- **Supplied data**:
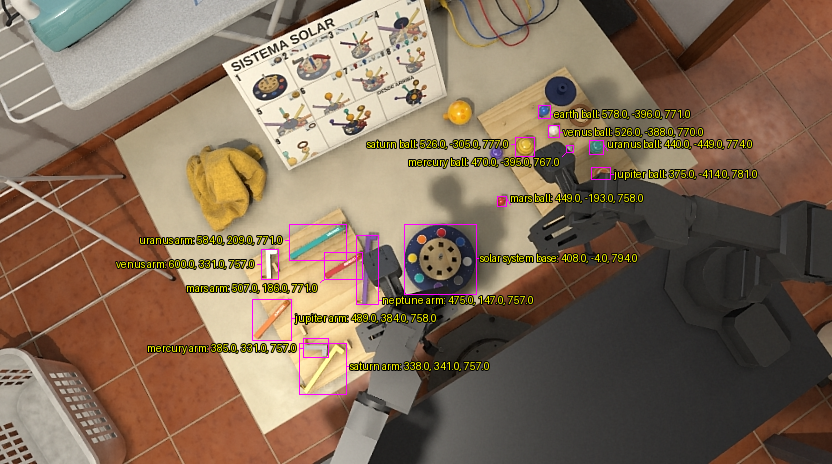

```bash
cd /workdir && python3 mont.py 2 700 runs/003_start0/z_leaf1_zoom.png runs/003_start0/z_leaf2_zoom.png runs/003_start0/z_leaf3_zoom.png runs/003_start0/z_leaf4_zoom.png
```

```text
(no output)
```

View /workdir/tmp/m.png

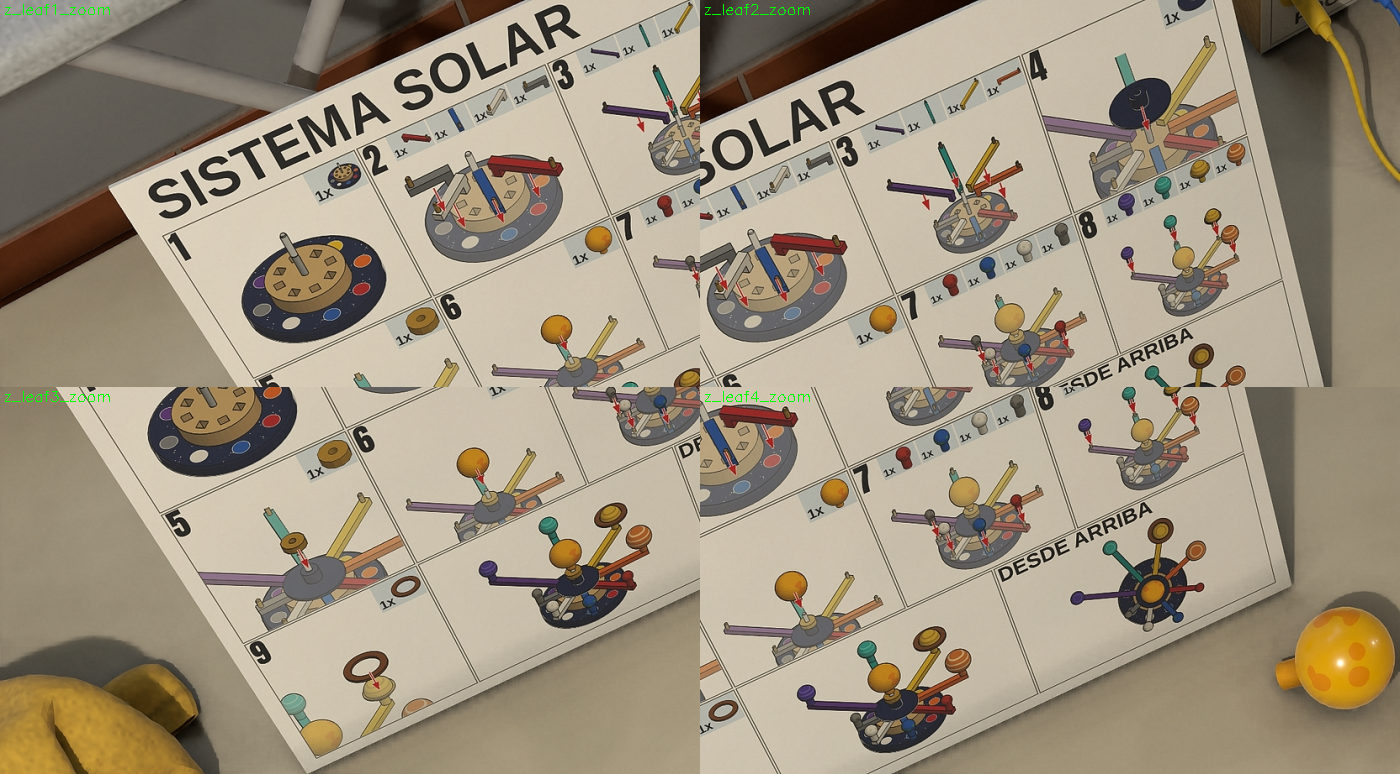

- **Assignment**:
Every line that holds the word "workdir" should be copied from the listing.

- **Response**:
cd /workdir && python3 mont.py 2 700 runs/003_start0/z_leaf1_zoom.png runs/003_start0/z_leaf2_zoom.png runs/003_start0/z_leaf3_zoom.png runs/003_start0/z_leaf4_zoom.png
View /workdir/tmp/m.png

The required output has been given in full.